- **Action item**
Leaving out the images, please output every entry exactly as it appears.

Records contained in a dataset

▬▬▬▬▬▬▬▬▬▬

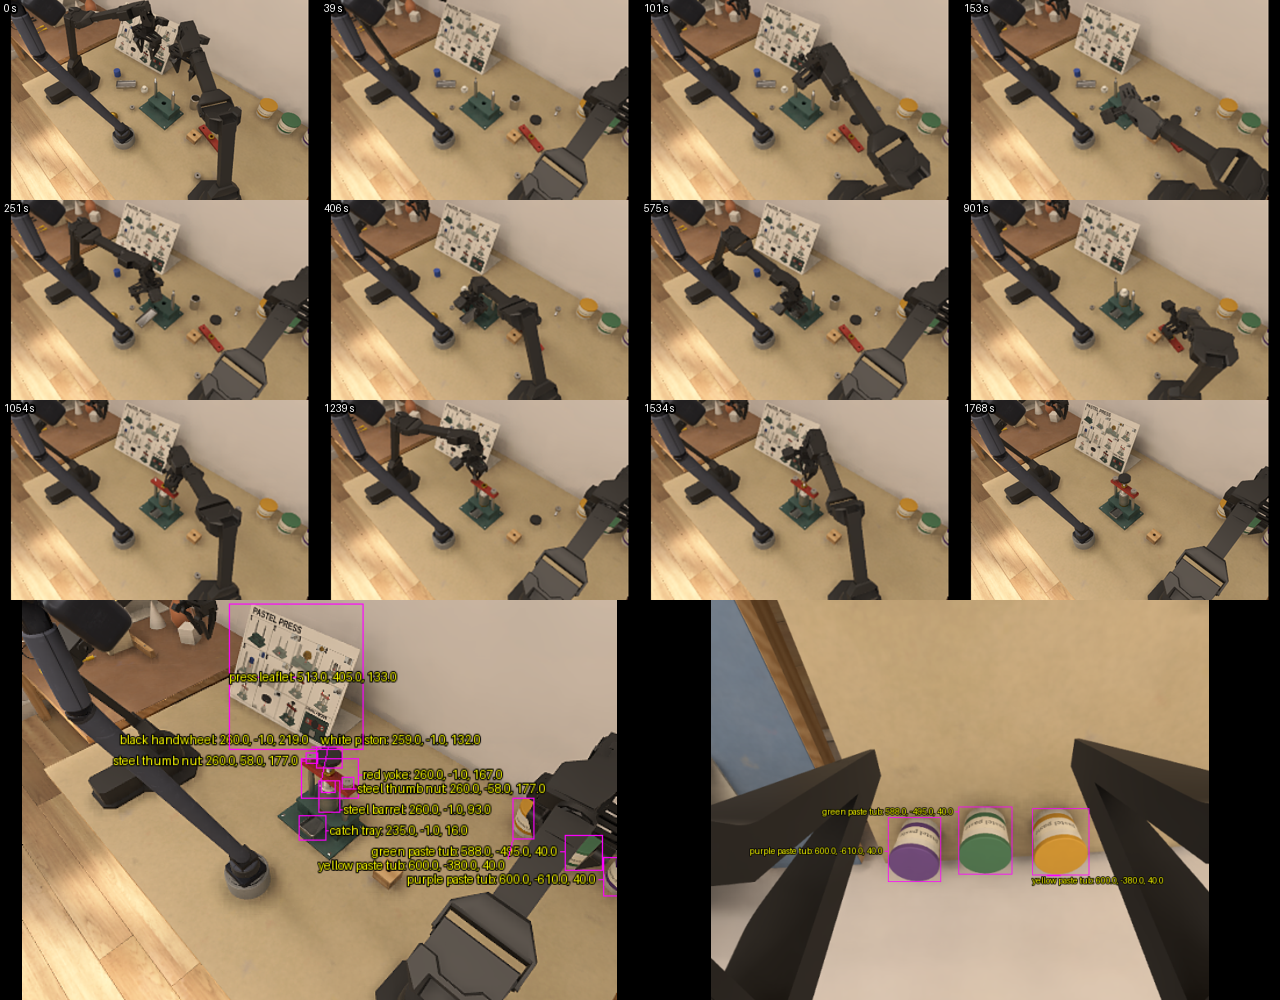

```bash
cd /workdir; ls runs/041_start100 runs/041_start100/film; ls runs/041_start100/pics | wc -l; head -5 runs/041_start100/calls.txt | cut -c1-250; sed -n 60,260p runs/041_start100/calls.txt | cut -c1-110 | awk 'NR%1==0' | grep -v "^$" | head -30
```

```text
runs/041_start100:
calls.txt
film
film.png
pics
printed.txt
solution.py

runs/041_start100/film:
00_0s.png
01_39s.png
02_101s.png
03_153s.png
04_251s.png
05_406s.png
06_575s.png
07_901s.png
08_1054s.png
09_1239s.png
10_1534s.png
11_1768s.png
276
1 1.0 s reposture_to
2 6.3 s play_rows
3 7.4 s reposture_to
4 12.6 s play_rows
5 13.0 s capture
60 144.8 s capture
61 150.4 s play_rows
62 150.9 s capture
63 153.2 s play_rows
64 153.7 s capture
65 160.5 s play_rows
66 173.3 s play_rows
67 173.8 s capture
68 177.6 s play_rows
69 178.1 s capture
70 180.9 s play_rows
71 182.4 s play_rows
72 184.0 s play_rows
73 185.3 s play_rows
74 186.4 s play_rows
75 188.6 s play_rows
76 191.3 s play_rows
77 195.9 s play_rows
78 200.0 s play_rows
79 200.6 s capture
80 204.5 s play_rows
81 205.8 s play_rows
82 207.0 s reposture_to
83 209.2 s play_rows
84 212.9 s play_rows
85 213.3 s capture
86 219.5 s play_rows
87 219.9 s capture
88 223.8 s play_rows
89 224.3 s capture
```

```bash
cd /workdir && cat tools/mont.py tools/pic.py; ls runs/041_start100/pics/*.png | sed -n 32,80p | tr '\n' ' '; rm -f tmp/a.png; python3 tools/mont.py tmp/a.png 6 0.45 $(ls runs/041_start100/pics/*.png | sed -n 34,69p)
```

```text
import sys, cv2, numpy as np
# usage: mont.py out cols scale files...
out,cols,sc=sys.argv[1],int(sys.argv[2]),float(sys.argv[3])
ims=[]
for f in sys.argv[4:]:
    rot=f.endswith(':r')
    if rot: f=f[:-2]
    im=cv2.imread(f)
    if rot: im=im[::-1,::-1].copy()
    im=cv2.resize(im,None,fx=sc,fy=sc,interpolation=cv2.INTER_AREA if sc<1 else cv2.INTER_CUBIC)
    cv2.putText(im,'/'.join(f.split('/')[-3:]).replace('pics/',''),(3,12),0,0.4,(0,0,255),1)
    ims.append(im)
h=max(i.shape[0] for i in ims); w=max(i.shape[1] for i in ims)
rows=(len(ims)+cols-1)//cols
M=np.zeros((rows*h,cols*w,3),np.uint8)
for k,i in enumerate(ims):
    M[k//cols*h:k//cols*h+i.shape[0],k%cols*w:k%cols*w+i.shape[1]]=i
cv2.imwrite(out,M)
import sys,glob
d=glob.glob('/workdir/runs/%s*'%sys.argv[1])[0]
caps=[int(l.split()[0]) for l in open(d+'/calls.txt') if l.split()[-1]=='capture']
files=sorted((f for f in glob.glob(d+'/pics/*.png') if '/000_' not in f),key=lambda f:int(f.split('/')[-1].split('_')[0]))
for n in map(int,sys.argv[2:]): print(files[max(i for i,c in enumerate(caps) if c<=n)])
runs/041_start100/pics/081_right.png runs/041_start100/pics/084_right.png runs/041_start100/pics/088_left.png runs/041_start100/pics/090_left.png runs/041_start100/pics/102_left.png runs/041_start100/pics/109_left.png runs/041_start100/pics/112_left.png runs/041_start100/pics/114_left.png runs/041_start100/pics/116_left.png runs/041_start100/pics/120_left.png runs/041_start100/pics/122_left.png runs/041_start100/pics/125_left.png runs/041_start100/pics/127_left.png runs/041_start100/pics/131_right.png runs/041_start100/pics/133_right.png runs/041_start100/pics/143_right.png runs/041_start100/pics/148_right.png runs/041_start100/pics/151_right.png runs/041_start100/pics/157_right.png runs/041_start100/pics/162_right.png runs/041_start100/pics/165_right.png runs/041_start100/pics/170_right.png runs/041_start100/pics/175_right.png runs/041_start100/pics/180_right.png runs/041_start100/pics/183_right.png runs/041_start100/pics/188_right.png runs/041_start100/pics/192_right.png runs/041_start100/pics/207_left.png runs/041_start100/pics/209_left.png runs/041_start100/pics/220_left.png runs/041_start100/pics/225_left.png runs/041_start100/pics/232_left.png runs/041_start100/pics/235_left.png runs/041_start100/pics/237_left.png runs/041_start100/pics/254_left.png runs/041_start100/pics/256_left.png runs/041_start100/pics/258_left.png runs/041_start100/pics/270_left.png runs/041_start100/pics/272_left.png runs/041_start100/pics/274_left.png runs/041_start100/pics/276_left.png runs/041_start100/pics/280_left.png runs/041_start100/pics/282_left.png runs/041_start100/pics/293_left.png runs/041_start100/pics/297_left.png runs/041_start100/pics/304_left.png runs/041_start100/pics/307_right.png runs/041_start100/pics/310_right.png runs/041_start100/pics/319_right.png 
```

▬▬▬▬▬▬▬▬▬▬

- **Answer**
```bash
cd /workdir; ls runs/041_start100 runs/041_start100/film; ls runs/041_start100/pics | wc -l; head -5 runs/041_start100/calls.txt | cut -c1-250; sed -n 60,260p runs/041_start100/calls.txt | cut -c1-110 | awk 'NR%1==0' | grep -v "^$" | head -30
```

```text
runs/041_start100:
calls.txt
film
film.png
pics
printed.txt
solution.py

runs/041_start100/film:
00_0s.png
01_39s.png
02_101s.png
03_153s.png
04_251s.png
05_406s.png
06_575s.png
07_901s.png
08_1054s.png
09_1239s.png
10_1534s.png
11_1768s.png
276
1 1.0 s reposture_to
2 6.3 s play_rows
3 7.4 s reposture_to
4 12.6 s play_rows
5 13.0 s capture
60 144.8 s capture
61 150.4 s play_rows
62 150.9 s capture
63 153.2 s play_rows
64 153.7 s capture
65 160.5 s play_rows
66 173.3 s play_rows
67 173.8 s capture
68 177.6 s play_rows
69 178.1 s capture
70 180.9 s play_rows
71 182.4 s play_rows
72 184.0 s play_rows
73 185.3 s play_rows
74 186.4 s play_rows
75 188.6 s play_rows
76 191.3 s play_rows
77 195.9 s play_rows
78 200.0 s play_rows
79 200.6 s capture
80 204.5 s play_rows
81 205.8 s play_rows
82 207.0 s reposture_to
83 209.2 s play_rows
84 212.9 s play_rows
85 213.3 s capture
86 219.5 s play_rows
87 219.9 s capture
88 223.8 s play_rows
89 224.3 s capture
```

```bash
cd /workdir && cat tools/mont.py tools/pic.py; ls runs/041_start100/pics/*.png | sed -n 32,80p | tr '\n' ' '; rm -f tmp/a.png; python3 tools/mont.py tmp/a.png 6 0.45 $(ls runs/041_start100/pics/*.png | sed -n 34,69p)
```

```text
import sys, cv2, numpy as np
# usage: mont.py out cols scale files...
out,cols,sc=sys.argv[1],int(sys.argv[2]),float(sys.argv[3])
ims=[]
for f in sys.argv[4:]:
    rot=f.endswith(':r')
    if rot: f=f[:-2]
    im=cv2.imread(f)
    if rot: im=im[::-1,::-1].copy()
    im=cv2.resize(im,None,fx=sc,fy=sc,interpolation=cv2.INTER_AREA if sc<1 else cv2.INTER_CUBIC)
    cv2.putText(im,'/'.join(f.split('/')[-3:]).replace('pics/',''),(3,12),0,0.4,(0,0,255),1)
    ims.append(im)
h=max(i.shape[0] for i in ims); w=max(i.shape[1] for i in ims)
rows=(len(ims)+cols-1)//cols
M=np.zeros((rows*h,cols*w,3),np.uint8)
for k,i in enumerate(ims):
    M[k//cols*h:k//cols*h+i.shape[0],k%cols*w:k%cols*w+i.shape[1]]=i
cv2.imwrite(out,M)
import sys,glob
d=glob.glob('/workdir/runs/%s*'%sys.argv[1])[0]
caps=[int(l.split()[0]) for l in open(d+'/calls.txt') if l.split()[-1]=='capture']
files=sorted((f for f in glob.glob(d+'/pics/*.png') if '/000_' not in f),key=lambda f:int(f.split('/')[-1].split('_')[0]))
for n in map(int,sys.argv[2:]): print(files[max(i for i,c in enumerate(caps) if c<=n)])
runs/041_start100/pics/081_right.png runs/041_start100/pics/084_right.png runs/041_start100/pics/088_left.png runs/041_start100/pics/090_left.png runs/041_start100/pics/102_left.png runs/041_start100/pics/109_left.png runs/041_start100/pics/112_left.png runs/041_start100/pics/114_left.png runs/041_start100/pics/116_left.png runs/041_start100/pics/120_left.png runs/041_start100/pics/122_left.png runs/041_start100/pics/125_left.png runs/041_start100/pics/127_left.png runs/041_start100/pics/131_right.png runs/041_start100/pics/133_right.png runs/041_start100/pics/143_right.png runs/041_start100/pics/148_right.png runs/041_start100/pics/151_right.png runs/041_start100/pics/157_right.png runs/041_start100/pics/162_right.png runs/041_start100/pics/165_right.png runs/041_start100/pics/170_right.png runs/041_start100/pics/175_right.png runs/041_start100/pics/180_right.png runs/041_start100/pics/183_right.png runs/041_start100/pics/188_right.png runs/041_start100/pics/192_right.png runs/041_start100/pics/207_left.png runs/041_start100/pics/209_left.png runs/041_start100/pics/220_left.png runs/041_start100/pics/225_left.png runs/041_start100/pics/232_left.png runs/041_start100/pics/235_left.png runs/041_start100/pics/237_left.png runs/041_start100/pics/254_left.png runs/041_start100/pics/256_left.png runs/041_start100/pics/258_left.png runs/041_start100/pics/270_left.png runs/041_start100/pics/272_left.png runs/041_start100/pics/274_left.png runs/041_start100/pics/276_left.png runs/041_start100/pics/280_left.png runs/041_start100/pics/282_left.png runs/041_start100/pics/293_left.png runs/041_start100/pics/297_left.png runs/041_start100/pics/304_left.png runs/041_start100/pics/307_right.png runs/041_start100/pics/310_right.png runs/041_start100/pics/319_right.png 
```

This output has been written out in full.